TrackMania and Wii make for unlikely bedfellows, even if, as you launch off one of the game's gargantuan ramps, the console's name is the first thing your inner child wants to yell. It's an unusual match because TrackMania is a pretty harsh mistress: the finest of margins separates winners and losers, a single gentle nudge of the analogue stick often the difference between total success and complete failure. In other words, it's bloody hard.

Therefore it doesn't really seem like the kind of game your average Wii owner is going to be interested in. But then Nintendo's expanded audience is probably not the market Focus Home Interactive is aiming at. Believe it or not, some of us Wii owners actually relish a challenge, and those that do are in for a treat. Whether those same players will feel quite so pleased after their umpteenth attempt at Rally C5 is another matter.

If you've never played a TrackMania game before, you might be surprised to learn that it's not really a racing game in the traditional sense. You can see your opponents, sure, but they're ghosts rather than obstacles, simply representing the three times you have to better to achieve bronze, silver and gold medals. The idea is to beat them all in very short point-to-point races, get the gold and move on. Simple.

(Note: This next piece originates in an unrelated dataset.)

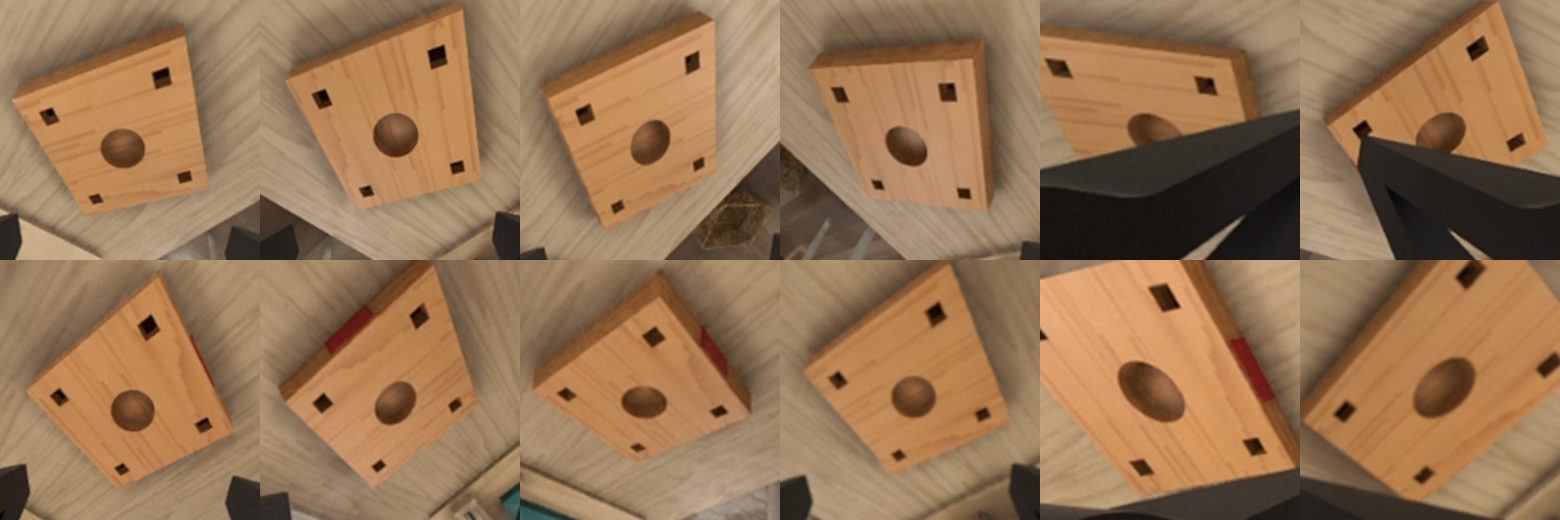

Well, it is to begin with. Practice tracks are fairly straightforward affairs, offering a few gentle turns, perhaps one or two bumps and the occasional small ramp, but you'll still need to be careful not to make mistakes if you want the gold medal. One misjudged corner is all it takes to see the pack whizz past - or even through - you, and we're talking about the easiest setting here. From here on in, it only gets tougher. There's no tutorial as such, you learn by doing: the best way to eradicate carelessness from your game.

Environmental detail is lacking but it’s a worthwhile sacrifice for the solid frame-rate.

There are six different racing environments, each with a different vehicle type whose handling model must be mastered before you can attempt the tougher stages. In the Stadium levels, the miniature F1 car hugs the track tightly but cornering can be tricky at speed. The Island tracks pass by in a blur as your super-fast sports car glides impossibly around sharp corners and catches some serious air off the world's biggest ramps.

Pick-ups chug around the Snow levels, boosted by acceleration strips across the track, while the comically large Roadsters almost take up the entire width of the narrow coastal circuits. Rally and Desert tracks are some of the toughest to master, the former slowing and skidding should but a single tyre encroach onto the grass, while the desert tracks often see you take bends on two wheels with a car that's all too easy to oversteer.

You'll need to learn the idiosyncrasies of every one if you want to access the later levels, as there's only a certain number of gold medals you can miss in each difficulty level to access the next. But by the time you've finished the patronisingly-named Practice stages, each a mere thirty seconds long at most, you'll already be hooked on the pursuit of gold.